Divorcing A Friend (Because Adult Friendships Are Tough AF)

By Sola Onitiri

Four Signs That You're Stuck In A Bad Friendship

Maintaining friendships isn't easy - we all know that. But doesn't it seem like we all have friendships that are little more exhausting than others? Gone are the friendship- bracelet making- talking on the phone all night days of junior high. Adult friendships are a whole 'nother ball game. It takes killer communication skills and time management savvy to pull off long-lasting friendships.

Some of you probably read this headline and immediately knew who you wanted to file against. Or maybe some of you wanted to make sure you weren't the ones being served the papers. No matter where you fall in this divide, we can ALL agree that keeping the friends you've happened to make as an adult is an immense balancing act. And some people are better at it than others. 

There are a few patterns and actions that make up a bad friend. Granted, a lot of these issues can be discussed in a good meditation session before pulling the plug, but if the person(s) you're thinking of, has all of these qualities it might be time to think about a separation or divorce.  

Shade throwing

There is literally nothing worse than a Shady Sadie.
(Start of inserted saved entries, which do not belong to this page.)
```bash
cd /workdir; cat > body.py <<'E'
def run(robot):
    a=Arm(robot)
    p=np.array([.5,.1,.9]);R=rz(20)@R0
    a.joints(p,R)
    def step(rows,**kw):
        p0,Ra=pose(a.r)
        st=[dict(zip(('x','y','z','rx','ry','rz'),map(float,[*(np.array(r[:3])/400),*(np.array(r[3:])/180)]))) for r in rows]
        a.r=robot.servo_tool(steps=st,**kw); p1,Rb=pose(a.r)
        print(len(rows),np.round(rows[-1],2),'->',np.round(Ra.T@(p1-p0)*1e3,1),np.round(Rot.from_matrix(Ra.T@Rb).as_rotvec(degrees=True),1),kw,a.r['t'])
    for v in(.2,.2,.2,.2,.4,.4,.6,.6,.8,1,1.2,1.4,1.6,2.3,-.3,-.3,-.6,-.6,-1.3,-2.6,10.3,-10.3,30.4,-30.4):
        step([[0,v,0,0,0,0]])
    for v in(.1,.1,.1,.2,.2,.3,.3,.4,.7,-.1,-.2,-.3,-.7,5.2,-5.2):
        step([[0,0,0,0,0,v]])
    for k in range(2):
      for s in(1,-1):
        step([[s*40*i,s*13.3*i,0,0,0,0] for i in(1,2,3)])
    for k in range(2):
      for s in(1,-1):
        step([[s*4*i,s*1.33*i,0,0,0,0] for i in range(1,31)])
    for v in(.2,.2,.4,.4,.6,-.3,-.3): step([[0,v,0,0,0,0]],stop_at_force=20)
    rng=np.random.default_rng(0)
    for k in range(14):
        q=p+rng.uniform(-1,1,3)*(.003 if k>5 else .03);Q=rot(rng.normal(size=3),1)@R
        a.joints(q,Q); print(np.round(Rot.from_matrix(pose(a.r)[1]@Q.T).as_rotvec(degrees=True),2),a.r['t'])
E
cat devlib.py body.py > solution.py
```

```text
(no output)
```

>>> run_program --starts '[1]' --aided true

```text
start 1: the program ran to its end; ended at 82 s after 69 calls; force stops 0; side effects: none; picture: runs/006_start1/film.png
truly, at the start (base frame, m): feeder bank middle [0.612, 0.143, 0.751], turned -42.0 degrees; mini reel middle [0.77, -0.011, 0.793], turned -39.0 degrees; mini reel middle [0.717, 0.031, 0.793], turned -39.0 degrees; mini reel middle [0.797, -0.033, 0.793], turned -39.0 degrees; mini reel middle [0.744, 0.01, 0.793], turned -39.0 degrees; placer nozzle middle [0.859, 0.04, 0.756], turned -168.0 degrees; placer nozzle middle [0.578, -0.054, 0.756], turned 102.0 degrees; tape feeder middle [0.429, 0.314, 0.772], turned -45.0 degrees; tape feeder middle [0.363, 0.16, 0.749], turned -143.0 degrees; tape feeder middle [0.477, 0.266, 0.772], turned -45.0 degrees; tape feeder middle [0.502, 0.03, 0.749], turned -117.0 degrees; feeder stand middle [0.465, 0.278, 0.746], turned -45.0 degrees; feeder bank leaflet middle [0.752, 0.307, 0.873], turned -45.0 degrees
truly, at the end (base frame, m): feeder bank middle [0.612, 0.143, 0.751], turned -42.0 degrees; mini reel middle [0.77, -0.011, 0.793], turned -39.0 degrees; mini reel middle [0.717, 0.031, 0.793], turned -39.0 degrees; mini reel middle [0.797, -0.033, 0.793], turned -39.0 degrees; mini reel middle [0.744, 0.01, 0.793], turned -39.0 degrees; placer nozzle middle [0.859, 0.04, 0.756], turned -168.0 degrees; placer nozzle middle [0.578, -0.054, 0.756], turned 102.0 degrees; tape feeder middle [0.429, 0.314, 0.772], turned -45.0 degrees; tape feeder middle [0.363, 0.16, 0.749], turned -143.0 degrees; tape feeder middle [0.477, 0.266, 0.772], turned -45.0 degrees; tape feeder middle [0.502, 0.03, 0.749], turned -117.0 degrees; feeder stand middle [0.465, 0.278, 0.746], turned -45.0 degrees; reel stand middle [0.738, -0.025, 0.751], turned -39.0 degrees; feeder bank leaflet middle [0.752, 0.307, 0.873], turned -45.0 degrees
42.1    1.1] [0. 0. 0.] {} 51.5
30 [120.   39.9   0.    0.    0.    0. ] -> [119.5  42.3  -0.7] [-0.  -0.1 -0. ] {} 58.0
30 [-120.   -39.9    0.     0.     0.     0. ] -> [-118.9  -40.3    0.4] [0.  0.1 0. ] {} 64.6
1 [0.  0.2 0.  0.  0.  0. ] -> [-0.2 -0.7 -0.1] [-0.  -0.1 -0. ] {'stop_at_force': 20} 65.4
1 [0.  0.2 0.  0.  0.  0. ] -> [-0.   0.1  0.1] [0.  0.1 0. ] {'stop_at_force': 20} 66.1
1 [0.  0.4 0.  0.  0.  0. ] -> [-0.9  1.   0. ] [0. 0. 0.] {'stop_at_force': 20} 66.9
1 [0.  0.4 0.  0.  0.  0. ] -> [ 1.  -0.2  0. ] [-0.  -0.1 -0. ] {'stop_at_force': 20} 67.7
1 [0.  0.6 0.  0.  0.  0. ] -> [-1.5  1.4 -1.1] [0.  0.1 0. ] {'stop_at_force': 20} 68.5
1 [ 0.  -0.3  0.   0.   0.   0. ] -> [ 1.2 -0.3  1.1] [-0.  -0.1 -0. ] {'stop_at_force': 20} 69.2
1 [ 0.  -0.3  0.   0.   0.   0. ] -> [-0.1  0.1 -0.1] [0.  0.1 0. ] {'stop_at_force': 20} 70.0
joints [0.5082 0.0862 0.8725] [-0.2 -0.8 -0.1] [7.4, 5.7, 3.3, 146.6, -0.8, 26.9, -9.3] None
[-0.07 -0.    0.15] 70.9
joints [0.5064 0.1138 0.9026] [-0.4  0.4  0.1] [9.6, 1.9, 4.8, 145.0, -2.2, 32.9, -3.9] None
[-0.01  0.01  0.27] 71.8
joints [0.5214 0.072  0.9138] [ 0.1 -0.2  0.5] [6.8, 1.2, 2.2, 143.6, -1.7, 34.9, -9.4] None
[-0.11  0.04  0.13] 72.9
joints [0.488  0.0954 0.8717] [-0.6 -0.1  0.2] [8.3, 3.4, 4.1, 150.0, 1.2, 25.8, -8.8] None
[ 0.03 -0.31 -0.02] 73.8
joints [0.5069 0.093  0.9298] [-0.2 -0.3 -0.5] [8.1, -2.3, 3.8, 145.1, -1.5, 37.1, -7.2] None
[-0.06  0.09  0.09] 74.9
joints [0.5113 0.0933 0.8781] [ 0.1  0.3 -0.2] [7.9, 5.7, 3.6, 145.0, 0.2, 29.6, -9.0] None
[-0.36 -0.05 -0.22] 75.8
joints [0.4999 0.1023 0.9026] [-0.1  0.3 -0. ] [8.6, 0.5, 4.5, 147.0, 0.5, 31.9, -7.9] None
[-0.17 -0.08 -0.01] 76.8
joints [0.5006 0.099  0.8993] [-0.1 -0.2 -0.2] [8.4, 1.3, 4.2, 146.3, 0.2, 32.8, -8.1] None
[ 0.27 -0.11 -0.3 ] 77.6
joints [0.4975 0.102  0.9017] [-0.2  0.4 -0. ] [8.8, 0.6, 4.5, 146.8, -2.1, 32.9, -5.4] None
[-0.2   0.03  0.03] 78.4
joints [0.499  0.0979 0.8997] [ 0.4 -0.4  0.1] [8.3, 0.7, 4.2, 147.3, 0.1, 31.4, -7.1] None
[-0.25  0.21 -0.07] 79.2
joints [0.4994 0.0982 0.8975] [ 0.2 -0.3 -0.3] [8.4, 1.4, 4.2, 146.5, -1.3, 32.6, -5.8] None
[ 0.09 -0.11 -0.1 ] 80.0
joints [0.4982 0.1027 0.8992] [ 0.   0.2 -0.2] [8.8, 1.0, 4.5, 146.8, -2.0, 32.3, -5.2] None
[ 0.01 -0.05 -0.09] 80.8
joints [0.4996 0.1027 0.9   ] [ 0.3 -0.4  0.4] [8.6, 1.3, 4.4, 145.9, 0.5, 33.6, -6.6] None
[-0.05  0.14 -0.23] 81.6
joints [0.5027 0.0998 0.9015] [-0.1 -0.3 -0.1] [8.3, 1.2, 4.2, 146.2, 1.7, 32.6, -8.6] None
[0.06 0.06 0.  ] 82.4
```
They're the person in your friend group who is determined to lower the mood by relentlessly, yet so casually, throwing shade at everyone and everything. I mean nothing is off limits for these kinds of "friends". They relish in re-telling embarrassing stories from your past and insulting your intelligence while wielding a false sense of concern. Hiding behind a so-called veil of honesty, this shade thrower, this ego deflator is probably banking on the fact that you won't confront them. You deserve a group of friends that are both positive and uplifting. So if you feel attacked or embarrassed every time you're with this friend, divorce is totally the best option. 


Their Problems Are Bigger Than Yours

This phenomenon is also known as the one-sided conversation. And the conversation always starts the same way. You barely get a chance to say hello before they are launching into a long-winded negative story about their day. They stop to ask for advice that they will never implement before launching into the next dramatic topic - all the while they never once asked you about your day or how you were. Now, it's easy to get sidetracked with life, and part of being a good friend is being there for the rant sessions. But if weeks go by and they haven't asked you about your life, it might be time to address this issue. A good friend is more than someone you just talk at. If you talk to them about this and they still continue this behavior, it's a sign of deep-rooted centeredness and it's time for you to bounce. 

You Are Their Last Priority

Trying to hack the work-life balance equation is far more complex than we give it credit for. Work is hard enough but let's talk about life. "Life" involves fitness and finances and romance and family and are you dizzy yet because I am. The best way to show someone you care is by taking time out of a whirlwind schedule to catch up or hang out. Even if it's once  week for an hour or two - this will go miles in a friendship. But if every time you call that friend for a kiki, they are going here and hanging out there and you don't see them unless you happen to be going to the same place - that's a bad sign. Friends make time for friends. Full stop signed sealed delivered. Even if it's not in person, a simple check-up-text or this made me think of you Instagram mention, is the least a friend can do.  

They're Not Honest With You 

My best friends help me keep it real. They give me a point of view that helps me make a sound decision, especially when I'm feeling particularly high key (And I have a tendency to be high key). They're the second set of eyes on a situation that I'm too close to call myself. The advice isn't always pretty - hell sometimes it's downright harsh - but it's something that needs to be said so that I can move forward. If your good friends can't keep it real with you, then maybe they're not good friends. And that goes the other way as well. Think about the last bit of advice a good friend gave you. Did they listen to you before giving the advice? Do you feel like it came from a good non-judgey place? In fact, before you answer those questions answer this: Would you go to this person for advice in the first place? If you're shaking your head to any of those questions that's a major red flag.

So What Do you do Now?

Let's get existential for a hot minute. Are you a good friend (gasp! #PlotTwist I know)? Are you expecting friendship that you are not coming anywhere close to giving yourself? Before you determine what to do about the state of your friendships, take time to self-reflect. Make sure you yourself are not falling into any of these bad friend pitfalls before confronting a friend. If you check out, then let's get real about fixing the issues.

I like to think of these points like a checklist. If you have a friend that each of these items describes perfectly then you have a bad friend on your hands and you need to get out of this friendship immediately. If you feel the need to talk with them and explain it for the sake of closure, do so. However, don't feel bad about ghosting this friendship. It may feel terrible at first, but remember you deserve positivity and harmony in your life. 

If they are only guilty of one or two things, then it's time for mediation. Sit them down and tell them how you feel. Don't invite a whole bunch of people over brunch and lay into them a la the Real Housewives of your respected city. One on one, sit down and be honest about the state of your friendship, how important it is to you to see it rehabilitated, and how you think it can improve. Granted, this may not go exactly the way you want - it never does. But it shouldn't stop you from trying to salvage a friendship. 

Friendships are some of the most meaningful relationships you will have in this lifetime. So work on them, cry about them, and above all, cherish them.